M&A momentum in the medical device sector

October 2015  |  FEATURE  |  MERGERS & ACQUISITIONS

Financier Worldwide Magazine

October 2015 Issue


Historically diverse and innovative, but consistently subject to regulatory hurdles and demands for reform, the medical device sector is ever-evolving and 2015 trends have been no exception.

Chief among these are three trends identified by boutique consultancy firm Cipher: a move from innovation to iteration; an increased focus on globalisation and end-to-end solutions driving acquisitive growth strategies; and due diligence becoming a larger piece of corporate strategy for medical device corporate growth.

Such developments, particularly in the mergers & acquisitions (M&A) space, amount to heady stuff for an industry expected to reach a market size of $133bn in the US by 2016 – 38 percent of the global device market. Across the Atlantic, the medical devices industry is a major source of jobs, employing 575,000 people in the EU with sales amounting to €100bn.

M&A momentum

This M&A momentum is the focus of new report by Frost & Sullivan – ‘Investment Analysis of the European Medical Device Sector’ – which, following a record year for medical technology in 2014, suggests that the contribution of US buyers to M&A in Europe is expected to increase, largely due to the competitive nature of the US market. Furthermore, the analysis reveals that investments in the sector, particularly in cost-efficiency technologies, are “witnessing a gradual spike as efforts to cut reimbursements as well as healthcare costs take shape”.

The contribution of US buyers to M&A in Europe is expected to increase, largely due to the competitive nature of the US market.

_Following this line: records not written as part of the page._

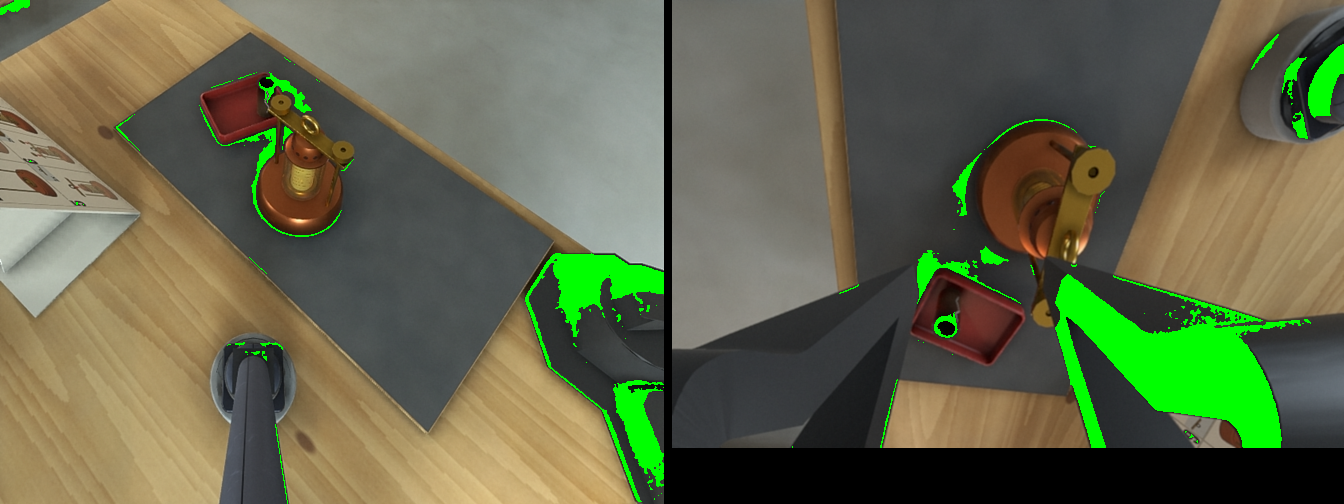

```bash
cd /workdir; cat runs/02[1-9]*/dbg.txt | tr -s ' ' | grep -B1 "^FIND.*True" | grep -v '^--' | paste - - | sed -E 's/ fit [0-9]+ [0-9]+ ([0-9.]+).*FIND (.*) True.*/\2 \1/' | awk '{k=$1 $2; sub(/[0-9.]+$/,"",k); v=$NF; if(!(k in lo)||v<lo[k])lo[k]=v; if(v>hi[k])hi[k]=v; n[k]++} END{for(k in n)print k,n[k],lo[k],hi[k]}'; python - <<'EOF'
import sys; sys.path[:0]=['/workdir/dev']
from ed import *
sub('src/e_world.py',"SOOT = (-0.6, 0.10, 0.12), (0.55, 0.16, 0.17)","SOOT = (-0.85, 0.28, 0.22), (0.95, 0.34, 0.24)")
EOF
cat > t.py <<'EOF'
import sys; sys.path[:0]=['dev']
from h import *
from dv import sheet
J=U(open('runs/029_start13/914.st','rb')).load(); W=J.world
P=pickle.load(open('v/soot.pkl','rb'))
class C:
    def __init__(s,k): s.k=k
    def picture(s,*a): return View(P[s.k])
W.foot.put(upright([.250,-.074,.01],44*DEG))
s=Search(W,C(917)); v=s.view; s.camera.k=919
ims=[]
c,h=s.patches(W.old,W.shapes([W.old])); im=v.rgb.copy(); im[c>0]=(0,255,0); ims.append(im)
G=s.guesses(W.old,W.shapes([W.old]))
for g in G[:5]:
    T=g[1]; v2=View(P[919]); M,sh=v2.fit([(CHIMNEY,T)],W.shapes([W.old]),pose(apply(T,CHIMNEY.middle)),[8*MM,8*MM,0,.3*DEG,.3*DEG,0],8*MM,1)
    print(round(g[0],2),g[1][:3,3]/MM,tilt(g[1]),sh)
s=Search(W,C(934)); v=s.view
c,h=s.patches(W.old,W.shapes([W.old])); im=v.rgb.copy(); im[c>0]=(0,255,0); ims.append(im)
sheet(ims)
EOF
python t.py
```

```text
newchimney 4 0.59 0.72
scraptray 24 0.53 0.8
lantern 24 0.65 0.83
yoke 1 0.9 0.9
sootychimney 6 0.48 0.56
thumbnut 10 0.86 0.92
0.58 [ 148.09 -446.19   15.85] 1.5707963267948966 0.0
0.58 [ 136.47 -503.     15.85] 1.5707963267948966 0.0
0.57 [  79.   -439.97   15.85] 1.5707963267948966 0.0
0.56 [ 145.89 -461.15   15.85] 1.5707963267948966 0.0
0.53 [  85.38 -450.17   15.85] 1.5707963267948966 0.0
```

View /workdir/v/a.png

Frost & Sullivan also found that, in addition to growing regulatory demands, pricing pressures and a large amount of uncertainty around returns is causing private equity investors to move away from the medical device sector. “Analysis shows that deals are continuing to decrease, implying that big investments that usually happen in the last quarter are slowly phasing out,” explains Saneesh Edacherian, a senior financial analyst at Frost & Sullivan. Investors are shifting focus from early-stage to late-stage start-ups as failure rates and investments rise and exit options drop. “M&As will be the primary exit options for companies in the European medical device sector,” suggests Mr Edacherian.

2014: all-time high M&A

According to recent research by McKinsey, there were multiple factors driving the M&A activity seen in 2014: slower growth in core businesses due to price pressures; provider consolidation; tax optimisation strategies and a favourable interest rate environment; as well as the need to access growing device segments combined with more confidence among executives in the sector in capturing cost synergies.

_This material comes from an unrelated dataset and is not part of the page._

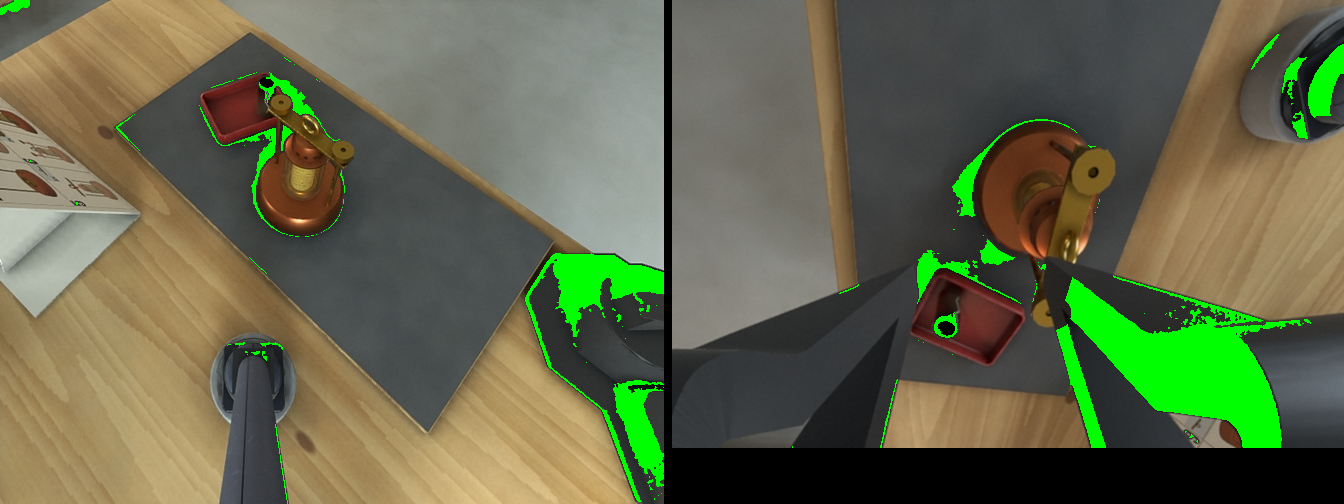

In terms of M&A activity seen so far in 2015, while not comparable to the mega mergers of 2014, there have been “several deals designed to facilitate expansion into growth markets” according to Ajay Gupta, a director in McKinsey’s Pharmaceuticals & Medical Products practice in Chicago.

“As in 2014, the increase in M&A activity by original equipment manufacturers (OEMs) has continued,” says Sowmya Rajagopalan, a research manager at Frost & Sullivan. “The acquisitions have been largely to do with new and complimentary areas of focus and geographic expansion and tax inversion.”

Medtronic and Covidien

One large-scale M&A deal which did take place in 2015 was Medtronic’s acquisition of Covidien, a transaction which resulted in the creation of the medical device sector’s largest company. Although a number of industry analysts have suggested that the deal is an indication of the overall health of the medical device sector, others, such as Ms Rajagopalan, are unconvinced as to whether the Medtronic/Covidien deal represents the shape of things to come. “We do not consider the Medtronic acquisition of Covidien, or Zimmer’s acquisition of Biomet, as paving the way for acquisitions in the future. These were stand alone acquisitions that were large, but tax inversion, market consolidation cannot be the trend to grow in the medical device sector,” says Ms Rajagopalan.

Future M&A activity

For now, M&A momentum in the medical device sector is showing no major signs of abating, despite the perhaps unavoidable dip from the record levels seen in 2014. That said, among sector participants, there is a range of opinion as to how investments strategies will be deployed in the coming years.

“M&A in the medical device sector will likely continue in the years ahead,” vouches Mr Gupta. This continuing M&A activity, he reasons, will be driven by multiple investment strategies including gaining access to meaningful innovation; access to attractive sub-segments for established category leaders; geographic expansion, achieving greater intra-segment and cross-segment scale; further tax leverage; renewed interest services growth ‘beyond the product’; as well as continued confidence in integration execution and performance. “There is also likely to be greater pressure on mid-caps to achieve greater scale. At the same time there will be some divestitures – driven by the need for focus as well as being the consequence of some of the larger industry deals,” adds Mr Gupta.

Looking ahead, the need for companies to pursue innovative products and technologies is likely to have a considerable bearing on future acquisitions in the medical device sector, according to Ms Rajagopalan. “In today's competitive environment,” she attests, “first to the market supports long term growth – hence, acquisitions have to be part of growth, at least in the short term.”